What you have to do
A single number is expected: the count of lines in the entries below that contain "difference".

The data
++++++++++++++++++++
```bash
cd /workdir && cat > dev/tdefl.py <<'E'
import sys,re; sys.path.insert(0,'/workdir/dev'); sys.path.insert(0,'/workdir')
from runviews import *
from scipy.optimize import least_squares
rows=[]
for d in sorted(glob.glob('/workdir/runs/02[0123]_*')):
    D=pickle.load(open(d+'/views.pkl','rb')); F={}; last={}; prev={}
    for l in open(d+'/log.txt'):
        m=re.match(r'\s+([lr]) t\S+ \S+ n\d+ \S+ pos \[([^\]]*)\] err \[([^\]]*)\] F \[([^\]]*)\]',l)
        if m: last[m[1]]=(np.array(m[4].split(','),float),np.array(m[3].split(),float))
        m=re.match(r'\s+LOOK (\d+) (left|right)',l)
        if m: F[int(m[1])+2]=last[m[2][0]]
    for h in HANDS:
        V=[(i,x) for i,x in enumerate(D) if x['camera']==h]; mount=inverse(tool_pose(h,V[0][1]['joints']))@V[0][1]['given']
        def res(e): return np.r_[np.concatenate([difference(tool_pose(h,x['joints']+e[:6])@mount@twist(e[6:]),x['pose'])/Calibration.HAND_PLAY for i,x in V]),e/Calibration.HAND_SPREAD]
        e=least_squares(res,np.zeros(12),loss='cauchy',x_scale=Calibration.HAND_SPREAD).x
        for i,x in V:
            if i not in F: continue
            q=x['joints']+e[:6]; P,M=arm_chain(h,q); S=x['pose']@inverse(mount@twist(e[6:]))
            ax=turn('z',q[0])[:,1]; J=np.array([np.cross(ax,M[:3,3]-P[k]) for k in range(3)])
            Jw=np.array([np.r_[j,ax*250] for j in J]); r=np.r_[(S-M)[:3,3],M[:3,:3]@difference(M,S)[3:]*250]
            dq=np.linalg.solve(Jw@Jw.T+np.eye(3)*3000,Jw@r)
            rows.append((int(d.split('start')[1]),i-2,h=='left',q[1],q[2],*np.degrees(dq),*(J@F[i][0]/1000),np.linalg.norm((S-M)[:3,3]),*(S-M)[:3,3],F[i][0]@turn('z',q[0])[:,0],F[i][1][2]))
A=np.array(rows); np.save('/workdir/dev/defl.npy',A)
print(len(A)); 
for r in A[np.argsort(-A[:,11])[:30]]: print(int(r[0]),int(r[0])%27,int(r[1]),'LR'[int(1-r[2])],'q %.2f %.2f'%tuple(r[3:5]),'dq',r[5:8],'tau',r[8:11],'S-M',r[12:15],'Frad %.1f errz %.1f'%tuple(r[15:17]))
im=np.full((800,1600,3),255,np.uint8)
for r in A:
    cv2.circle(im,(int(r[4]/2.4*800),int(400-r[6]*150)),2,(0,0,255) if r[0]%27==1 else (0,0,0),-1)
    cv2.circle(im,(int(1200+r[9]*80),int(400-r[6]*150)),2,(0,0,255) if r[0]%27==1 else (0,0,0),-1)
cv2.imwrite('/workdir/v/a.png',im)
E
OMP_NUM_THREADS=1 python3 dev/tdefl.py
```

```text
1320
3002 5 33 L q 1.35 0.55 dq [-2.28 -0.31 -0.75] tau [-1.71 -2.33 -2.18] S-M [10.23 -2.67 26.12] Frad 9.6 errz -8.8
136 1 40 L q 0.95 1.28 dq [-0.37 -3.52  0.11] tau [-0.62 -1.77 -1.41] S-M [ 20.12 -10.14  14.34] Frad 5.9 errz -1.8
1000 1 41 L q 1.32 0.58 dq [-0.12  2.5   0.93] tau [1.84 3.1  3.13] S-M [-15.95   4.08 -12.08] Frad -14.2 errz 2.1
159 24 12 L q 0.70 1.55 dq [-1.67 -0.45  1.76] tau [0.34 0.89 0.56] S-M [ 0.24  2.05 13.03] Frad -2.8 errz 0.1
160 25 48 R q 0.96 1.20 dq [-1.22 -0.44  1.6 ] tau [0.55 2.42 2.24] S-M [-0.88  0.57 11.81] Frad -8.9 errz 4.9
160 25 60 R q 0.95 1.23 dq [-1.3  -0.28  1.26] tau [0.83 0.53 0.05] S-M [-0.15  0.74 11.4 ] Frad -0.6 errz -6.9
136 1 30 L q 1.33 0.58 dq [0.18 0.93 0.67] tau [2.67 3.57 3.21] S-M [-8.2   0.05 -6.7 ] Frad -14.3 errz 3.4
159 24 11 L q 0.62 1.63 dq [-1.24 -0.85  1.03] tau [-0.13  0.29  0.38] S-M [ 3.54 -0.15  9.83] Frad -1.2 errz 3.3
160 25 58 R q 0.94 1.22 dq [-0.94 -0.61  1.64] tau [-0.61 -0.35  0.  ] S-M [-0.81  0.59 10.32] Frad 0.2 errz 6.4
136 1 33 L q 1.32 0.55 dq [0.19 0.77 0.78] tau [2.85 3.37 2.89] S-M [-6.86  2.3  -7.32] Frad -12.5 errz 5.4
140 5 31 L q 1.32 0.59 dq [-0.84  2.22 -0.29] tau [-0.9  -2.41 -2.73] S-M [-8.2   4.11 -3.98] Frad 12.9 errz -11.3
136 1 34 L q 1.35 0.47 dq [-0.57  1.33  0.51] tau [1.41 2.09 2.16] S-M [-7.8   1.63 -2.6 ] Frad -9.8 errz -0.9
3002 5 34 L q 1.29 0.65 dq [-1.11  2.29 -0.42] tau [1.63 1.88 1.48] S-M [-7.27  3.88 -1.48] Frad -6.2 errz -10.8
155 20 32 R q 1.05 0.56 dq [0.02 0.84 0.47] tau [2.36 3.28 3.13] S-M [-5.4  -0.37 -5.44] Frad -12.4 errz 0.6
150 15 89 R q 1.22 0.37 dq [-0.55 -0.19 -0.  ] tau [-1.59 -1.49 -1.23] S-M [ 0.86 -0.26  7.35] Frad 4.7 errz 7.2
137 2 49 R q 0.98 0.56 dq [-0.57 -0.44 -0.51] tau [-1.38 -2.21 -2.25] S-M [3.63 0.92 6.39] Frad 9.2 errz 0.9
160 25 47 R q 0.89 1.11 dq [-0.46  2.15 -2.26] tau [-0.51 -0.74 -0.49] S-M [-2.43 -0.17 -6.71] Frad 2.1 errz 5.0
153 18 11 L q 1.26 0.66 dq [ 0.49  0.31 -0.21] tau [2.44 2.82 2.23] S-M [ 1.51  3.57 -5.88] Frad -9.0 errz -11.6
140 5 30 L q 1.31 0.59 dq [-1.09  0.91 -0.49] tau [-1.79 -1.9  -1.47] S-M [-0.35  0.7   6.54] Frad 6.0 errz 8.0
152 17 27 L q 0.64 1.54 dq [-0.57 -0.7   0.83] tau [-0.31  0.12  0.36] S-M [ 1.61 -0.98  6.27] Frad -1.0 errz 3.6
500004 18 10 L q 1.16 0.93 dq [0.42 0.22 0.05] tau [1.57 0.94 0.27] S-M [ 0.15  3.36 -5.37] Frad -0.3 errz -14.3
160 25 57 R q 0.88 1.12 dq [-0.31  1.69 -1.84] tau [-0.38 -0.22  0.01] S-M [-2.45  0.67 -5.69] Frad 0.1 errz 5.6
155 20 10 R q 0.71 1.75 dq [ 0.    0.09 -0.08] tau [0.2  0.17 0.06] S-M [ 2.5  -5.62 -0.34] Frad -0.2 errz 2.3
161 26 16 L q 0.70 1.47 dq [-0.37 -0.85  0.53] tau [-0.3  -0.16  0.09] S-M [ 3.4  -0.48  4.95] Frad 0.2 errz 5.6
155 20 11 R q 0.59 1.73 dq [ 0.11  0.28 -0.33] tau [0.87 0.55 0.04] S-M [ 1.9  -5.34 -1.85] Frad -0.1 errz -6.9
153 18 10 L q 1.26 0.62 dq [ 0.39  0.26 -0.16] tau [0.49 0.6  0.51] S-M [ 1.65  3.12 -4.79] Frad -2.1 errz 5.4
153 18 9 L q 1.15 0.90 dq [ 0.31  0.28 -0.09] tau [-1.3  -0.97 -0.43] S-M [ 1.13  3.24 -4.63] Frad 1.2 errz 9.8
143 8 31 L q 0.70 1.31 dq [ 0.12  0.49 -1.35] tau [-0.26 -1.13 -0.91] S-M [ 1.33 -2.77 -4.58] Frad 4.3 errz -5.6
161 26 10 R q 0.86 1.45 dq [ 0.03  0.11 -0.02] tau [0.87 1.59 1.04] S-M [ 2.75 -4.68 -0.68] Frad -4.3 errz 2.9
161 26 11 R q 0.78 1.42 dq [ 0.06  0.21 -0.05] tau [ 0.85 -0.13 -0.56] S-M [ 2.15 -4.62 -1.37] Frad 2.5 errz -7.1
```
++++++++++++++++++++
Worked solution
2